リオデジャネイロ五輪陸上男子5000mの日本代表に大迫傑(ナイキ・オレゴン・プロジェクト)が内定した。6月24日~6月26日にかけて名古屋市のパロマ瑞穂スタジアムで開催された第100回日本陸上競技選手権大会、大迫は男子5000mを13分37…
リオデジャネイロ五輪陸上男子5000mの日本代表に大迫傑(ナイキ・オレゴン・プロジェクト)が内定した。6月24日~6月26日にかけて名古屋市のパロマ瑞穂スタジアムで開催された第100回日本陸上競技選手権大会、大迫は男子5000mを13分37秒13で優勝した。
続く10000mでも28分07秒44と好タイムでトラックを駆け抜け、両種目でリオデジャネイロ五輪への切符を手に入れた。パロマ瑞穂スタジアムの出口が大迫を待つファンで埋まるほどの人気を誇っていた。
「海外でいつも切磋琢磨して練習してきたので3年目、4年目になっていきてきたのかと思います」とレース後に語った大迫。
所属していた日清食品グループ陸上部を2015年3月に退部。日清当時から練習に参加していたアメリカのナイキ・オレゴン・プロジェクトで本格的にトレーニングを始めた。
日本選手権は4年連続で2位(2012~2014年は10000m、2015年は5000m)に終わっている。これまで、5000mの日本記録を一気に5秒近く縮める13分08秒40で新記録樹立などの結果を残してきたが、日本選手権だけはどうしても勝てなかった。
5年越しでつかんだ日本選手権初優勝。大迫は日本選手権を改めて振り返った。謙虚な話しぶりに覗かせる確かな自信。言葉を一つひとつゆっくり選んで慎重に発する。
「自分の戦略に徹しきれたのが良かったのだと思います。あまり周りを気にせず、自分のペースで上げて、自分のペースでゴールできた」
凄まじいレース展開だった。今まで紙一重で後塵を拝してきた大迫が、圧倒的な差をつけた。特に10000m。2位の村山紘太(旭化成)との差は約9秒。大迫が舞い上げた粉塵は、他の選手が通る頃にはすでに舞い落ちていた。

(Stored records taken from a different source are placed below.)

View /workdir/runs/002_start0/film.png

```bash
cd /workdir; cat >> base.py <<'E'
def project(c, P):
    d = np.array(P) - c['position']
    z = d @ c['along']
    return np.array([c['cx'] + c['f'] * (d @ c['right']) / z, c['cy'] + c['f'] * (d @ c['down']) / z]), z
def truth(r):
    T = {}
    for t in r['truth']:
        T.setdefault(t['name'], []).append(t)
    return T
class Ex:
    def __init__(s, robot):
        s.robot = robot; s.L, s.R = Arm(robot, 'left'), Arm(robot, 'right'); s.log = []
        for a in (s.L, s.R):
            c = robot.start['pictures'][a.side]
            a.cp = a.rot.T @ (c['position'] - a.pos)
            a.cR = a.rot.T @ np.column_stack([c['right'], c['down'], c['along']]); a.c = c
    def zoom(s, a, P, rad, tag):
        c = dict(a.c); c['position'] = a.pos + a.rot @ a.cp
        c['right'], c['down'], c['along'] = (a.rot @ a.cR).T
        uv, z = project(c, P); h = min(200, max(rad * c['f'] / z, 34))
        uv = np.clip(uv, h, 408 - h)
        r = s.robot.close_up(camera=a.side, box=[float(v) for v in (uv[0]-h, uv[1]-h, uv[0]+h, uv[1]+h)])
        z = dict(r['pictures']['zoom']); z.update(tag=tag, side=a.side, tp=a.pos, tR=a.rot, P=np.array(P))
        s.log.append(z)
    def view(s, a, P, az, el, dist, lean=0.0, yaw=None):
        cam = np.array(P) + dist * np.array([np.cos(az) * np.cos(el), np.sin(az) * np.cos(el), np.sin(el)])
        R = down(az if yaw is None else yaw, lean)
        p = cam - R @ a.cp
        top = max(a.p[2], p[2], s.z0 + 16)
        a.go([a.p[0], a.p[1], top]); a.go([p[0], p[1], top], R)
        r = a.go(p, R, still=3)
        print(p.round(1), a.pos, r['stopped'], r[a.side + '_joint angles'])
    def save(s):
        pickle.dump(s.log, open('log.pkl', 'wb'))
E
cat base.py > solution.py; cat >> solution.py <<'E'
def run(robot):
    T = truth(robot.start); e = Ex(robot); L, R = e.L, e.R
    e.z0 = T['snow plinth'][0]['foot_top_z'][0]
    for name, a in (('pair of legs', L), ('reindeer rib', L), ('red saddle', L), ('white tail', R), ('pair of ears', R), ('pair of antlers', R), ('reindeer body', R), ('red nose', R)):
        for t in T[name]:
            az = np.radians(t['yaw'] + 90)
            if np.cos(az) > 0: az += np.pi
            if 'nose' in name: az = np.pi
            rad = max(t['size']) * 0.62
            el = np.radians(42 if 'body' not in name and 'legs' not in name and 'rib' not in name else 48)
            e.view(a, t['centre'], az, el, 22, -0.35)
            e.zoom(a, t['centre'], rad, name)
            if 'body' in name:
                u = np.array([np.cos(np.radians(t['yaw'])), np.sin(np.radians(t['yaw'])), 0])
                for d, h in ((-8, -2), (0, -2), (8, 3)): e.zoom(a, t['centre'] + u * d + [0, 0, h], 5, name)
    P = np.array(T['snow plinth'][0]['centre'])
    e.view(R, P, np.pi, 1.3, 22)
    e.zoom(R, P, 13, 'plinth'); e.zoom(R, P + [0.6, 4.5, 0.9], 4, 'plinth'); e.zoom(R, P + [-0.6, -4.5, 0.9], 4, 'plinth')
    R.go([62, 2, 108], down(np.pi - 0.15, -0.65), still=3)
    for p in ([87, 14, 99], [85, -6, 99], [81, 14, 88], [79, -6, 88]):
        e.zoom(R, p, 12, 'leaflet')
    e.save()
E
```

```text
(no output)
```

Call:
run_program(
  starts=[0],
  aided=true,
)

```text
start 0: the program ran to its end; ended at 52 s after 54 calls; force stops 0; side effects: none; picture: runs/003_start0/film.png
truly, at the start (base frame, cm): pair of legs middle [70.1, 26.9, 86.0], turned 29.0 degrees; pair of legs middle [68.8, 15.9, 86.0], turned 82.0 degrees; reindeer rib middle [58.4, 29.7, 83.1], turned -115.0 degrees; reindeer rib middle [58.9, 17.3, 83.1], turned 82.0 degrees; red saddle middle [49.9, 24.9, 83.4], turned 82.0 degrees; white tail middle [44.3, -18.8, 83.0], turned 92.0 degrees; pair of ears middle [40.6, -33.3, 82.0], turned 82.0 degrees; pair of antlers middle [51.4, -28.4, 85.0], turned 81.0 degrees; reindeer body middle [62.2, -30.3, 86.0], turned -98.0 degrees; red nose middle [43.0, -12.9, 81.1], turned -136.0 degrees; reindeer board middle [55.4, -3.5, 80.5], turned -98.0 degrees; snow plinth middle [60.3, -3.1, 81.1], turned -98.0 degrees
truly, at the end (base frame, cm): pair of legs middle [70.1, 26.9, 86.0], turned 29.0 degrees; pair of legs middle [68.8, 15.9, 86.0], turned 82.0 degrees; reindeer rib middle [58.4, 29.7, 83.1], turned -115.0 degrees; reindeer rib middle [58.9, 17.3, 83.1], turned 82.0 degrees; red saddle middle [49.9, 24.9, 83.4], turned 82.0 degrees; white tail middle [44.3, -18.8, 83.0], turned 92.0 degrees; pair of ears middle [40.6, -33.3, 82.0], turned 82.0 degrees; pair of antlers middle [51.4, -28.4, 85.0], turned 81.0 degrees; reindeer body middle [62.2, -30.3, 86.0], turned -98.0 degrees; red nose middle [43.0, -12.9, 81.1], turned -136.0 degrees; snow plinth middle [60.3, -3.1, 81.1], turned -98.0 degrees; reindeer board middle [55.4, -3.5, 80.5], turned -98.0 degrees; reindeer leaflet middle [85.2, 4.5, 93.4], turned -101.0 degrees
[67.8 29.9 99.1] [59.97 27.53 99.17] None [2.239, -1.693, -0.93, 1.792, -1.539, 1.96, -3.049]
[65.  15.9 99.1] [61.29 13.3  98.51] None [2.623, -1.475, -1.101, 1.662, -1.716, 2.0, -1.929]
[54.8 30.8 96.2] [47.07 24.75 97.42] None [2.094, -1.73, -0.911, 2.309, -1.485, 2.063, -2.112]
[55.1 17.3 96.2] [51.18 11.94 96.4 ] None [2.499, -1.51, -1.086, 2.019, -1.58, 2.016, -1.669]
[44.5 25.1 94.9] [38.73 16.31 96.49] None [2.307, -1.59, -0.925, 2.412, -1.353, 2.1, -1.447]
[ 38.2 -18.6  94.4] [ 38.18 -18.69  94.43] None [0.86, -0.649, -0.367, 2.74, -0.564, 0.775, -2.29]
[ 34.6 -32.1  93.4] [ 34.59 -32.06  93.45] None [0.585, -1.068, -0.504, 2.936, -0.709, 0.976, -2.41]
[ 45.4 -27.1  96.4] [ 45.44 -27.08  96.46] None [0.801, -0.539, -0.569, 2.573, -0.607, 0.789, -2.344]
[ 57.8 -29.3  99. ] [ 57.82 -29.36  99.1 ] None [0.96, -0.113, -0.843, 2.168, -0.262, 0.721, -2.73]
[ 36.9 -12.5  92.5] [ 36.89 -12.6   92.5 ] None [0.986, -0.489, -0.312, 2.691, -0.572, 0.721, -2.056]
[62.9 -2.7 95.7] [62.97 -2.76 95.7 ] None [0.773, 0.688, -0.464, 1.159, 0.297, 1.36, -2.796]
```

「スピード、メンタル。すべての面において昨年度より成長したので、どの面が特別にというわけではなく、全体的に成長したのだと思う」
確実に1位を狙いにいった。事前に練った通りのレースプランを展開した。
「5000mも10000mも(力を)出し切ったわけではないが、5000mの方がラストの力の出し方は良かった。レースを追うごとにラストの形は自分の目指すカタチに近づいてきたのかな」
「どれくらい他の選手に力があるかはわからなかったのですが、自分としては(頭ひとつ)抜けている感じがあったので、自分のペースで、他の選手には集中せず自分に集中した」
【次ページ アメリカと日本の練習の違い】
大迫は海外のトレーニングによって強くなった。そう結論付けるのは簡単だし、実際に環境が彼の走りを変化させた要素もあるだろう。本人もその自覚は少なからずある。
だが、大迫が強調するのは環境よりも自身の意識の重要性だ。自身のブログでも次のように心情を吐露している。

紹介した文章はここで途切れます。